Cammie POV

Piercing words, eyes are red
Watched your tail lights in the rain
Empty heart filled with regret
I know we were both to blame

"I HATE YOU!" I screamed. Zach and I were fighting again. This happened a lot more now. Zach was never home and when he was, he just wasn't the same.

"Fine then, you hate me. I'll have the ring back now," he said coldly. Tears started streaming down my face as I pulled it off my finger and threw it at him. "I'll be back for my stuff tomorrow." He then slammed the door and got into his car. I watched as his tail lights got further and further away. I slid down against the door and started bawling.

And I'm not sorry that it's over
But for the way we let it end
So I said all I had to say
In letters that I threw away

I sat up and picked up my bag of letters Zach and I had exchanged during my years at Gallagher. I stalked over to the fireplace and threw it in. I watched as it slowly burned into nothing. I thought we were soul mates. Even if it wasn't meant to be, I didn't want it to end in pain and anger.

And you should know, please believe me
I've picked up the phone a thousand times
And tried to dial your number
But it's been so long, it's never easy
It's like trying to spin the world the other way
What can I say?


I walked over to the phone and sat next to it, waiting to see if maybe Zach would call to apologize. After 2 hours, my hope was fading away. I fell onto the couch and stared at the TV.

Zach POV

How did it come to this?
I think about you all the time
It's no excuse, but I wish
That I never made you cry

I'm not sorry that it's over
But for the way we let it end
I couldn't find the words to say

I tried to forget about Cam. I know that we were soul mates. I was starting to wish that I had never made her cry. I didn't want my last memory of her was to see her misery. I couldn't stop thinking about her.

And you should know, please believe me
I've picked up the phone a thousand times
And tried to dial your number
But it's been so long, it's never easy
It's like trying to spin the world the other way
So what can I say? What can I say?
What can I say? What can I say?

I took out my cell phone and debated whether I should call Cam and apologize. We were spies and we had a hard job. That was the only reason I was home so infrequently. Love is never easy. Love hurts.

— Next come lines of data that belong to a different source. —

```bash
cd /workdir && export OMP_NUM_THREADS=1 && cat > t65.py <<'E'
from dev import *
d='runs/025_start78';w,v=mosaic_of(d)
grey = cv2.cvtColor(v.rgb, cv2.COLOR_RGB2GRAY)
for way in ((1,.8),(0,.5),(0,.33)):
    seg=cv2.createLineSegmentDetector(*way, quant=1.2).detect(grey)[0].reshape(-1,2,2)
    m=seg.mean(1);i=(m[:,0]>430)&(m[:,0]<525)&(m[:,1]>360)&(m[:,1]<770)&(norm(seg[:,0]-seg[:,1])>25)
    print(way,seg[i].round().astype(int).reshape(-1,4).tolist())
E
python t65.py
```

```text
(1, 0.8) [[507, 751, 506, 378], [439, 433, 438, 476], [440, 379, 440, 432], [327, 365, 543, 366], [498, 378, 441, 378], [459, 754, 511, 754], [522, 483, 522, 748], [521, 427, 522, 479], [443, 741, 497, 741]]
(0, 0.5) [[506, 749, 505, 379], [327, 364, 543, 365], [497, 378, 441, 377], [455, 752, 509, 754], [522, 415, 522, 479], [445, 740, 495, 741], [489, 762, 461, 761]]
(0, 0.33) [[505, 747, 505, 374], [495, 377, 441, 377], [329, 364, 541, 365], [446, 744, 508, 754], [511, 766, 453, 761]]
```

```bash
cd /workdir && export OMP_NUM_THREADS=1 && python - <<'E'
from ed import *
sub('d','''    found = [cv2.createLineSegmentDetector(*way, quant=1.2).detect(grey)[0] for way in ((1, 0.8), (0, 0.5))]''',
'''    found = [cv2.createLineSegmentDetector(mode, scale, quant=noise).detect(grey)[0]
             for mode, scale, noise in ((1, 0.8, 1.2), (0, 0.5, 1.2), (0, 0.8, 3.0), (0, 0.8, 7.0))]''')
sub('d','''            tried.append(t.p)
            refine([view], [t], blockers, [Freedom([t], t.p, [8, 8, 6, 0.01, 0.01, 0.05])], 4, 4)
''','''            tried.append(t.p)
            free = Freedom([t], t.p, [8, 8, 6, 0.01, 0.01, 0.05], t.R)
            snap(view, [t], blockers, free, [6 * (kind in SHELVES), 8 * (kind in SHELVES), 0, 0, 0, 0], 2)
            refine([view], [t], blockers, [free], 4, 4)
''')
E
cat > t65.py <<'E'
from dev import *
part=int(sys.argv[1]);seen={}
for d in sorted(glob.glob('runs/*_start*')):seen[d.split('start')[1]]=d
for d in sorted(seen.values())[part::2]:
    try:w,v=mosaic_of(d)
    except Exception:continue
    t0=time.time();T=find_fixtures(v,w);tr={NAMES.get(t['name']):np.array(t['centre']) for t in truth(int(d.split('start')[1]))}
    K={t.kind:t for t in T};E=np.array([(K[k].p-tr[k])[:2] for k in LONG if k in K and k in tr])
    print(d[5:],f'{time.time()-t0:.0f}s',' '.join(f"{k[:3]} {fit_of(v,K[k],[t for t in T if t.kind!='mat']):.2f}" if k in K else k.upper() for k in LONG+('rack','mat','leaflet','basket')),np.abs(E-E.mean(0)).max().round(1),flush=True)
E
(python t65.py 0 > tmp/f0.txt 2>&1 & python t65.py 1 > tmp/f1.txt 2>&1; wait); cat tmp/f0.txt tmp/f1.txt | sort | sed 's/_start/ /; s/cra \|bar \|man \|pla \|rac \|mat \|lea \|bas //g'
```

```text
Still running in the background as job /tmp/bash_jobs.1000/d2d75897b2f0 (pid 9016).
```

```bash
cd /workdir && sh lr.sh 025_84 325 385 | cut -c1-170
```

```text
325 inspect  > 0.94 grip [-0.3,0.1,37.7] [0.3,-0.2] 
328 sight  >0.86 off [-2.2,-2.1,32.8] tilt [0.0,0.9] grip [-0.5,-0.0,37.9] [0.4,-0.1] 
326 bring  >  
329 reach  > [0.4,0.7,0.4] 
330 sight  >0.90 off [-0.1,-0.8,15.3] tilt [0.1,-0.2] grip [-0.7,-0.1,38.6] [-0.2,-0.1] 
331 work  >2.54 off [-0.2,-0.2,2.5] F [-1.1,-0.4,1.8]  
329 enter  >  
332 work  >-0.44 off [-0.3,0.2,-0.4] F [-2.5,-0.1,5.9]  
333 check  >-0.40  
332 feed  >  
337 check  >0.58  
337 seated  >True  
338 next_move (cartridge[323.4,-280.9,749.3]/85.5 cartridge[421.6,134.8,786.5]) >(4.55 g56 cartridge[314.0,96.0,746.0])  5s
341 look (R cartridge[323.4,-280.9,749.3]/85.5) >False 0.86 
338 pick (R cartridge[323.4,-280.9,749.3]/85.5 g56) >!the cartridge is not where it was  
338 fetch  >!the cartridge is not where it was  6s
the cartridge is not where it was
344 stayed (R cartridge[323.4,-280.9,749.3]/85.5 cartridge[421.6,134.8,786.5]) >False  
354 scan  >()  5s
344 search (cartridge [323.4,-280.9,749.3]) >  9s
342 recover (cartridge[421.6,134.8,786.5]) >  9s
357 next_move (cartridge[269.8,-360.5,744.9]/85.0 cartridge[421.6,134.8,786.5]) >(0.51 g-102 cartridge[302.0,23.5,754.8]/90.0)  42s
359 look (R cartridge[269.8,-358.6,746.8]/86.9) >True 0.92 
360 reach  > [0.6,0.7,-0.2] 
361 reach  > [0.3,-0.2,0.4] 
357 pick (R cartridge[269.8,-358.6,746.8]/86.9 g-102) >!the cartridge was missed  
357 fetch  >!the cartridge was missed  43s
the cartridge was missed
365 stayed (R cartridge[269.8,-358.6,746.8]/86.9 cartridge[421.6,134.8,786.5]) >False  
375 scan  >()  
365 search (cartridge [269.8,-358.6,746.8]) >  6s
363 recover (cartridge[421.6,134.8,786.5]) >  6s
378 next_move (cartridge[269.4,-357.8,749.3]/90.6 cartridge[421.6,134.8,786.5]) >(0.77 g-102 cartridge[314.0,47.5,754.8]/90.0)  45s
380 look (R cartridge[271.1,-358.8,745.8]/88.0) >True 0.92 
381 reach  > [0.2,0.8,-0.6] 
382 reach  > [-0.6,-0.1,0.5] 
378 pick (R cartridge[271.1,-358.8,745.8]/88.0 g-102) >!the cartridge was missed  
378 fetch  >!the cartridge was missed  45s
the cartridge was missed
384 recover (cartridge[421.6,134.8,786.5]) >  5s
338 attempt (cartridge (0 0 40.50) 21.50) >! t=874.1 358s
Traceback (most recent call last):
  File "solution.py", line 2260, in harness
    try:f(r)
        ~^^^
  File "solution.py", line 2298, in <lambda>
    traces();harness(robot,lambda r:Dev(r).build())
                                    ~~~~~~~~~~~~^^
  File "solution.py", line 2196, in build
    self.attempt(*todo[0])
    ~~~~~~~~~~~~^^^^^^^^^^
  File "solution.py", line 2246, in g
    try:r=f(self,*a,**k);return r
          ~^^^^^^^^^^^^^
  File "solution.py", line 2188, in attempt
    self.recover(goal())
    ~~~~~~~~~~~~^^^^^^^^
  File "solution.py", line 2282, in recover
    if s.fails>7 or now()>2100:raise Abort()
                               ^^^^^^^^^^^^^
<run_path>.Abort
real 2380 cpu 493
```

I hate to think all you had of me
(I said all I had to say)
Is a memory I left you
The space between what was meant to be
(In letters that I threw away)
And the mess that it turned into

I didn't want her to hate me. I drove to Grant's house and he let me stay at his house for a while. He looked at me with sympathy. He never had to worry about him and Bex.

And you should know, please believe me
I've picked up the phone a thousand times
And tried to dial your number
But it's been so long, it's never easy
It's like trying to spin the world the other way

It's like trying to spin the world the other way
What can I say?

What can I say?

What can I say?

I just hoped Cam would forgive me someday.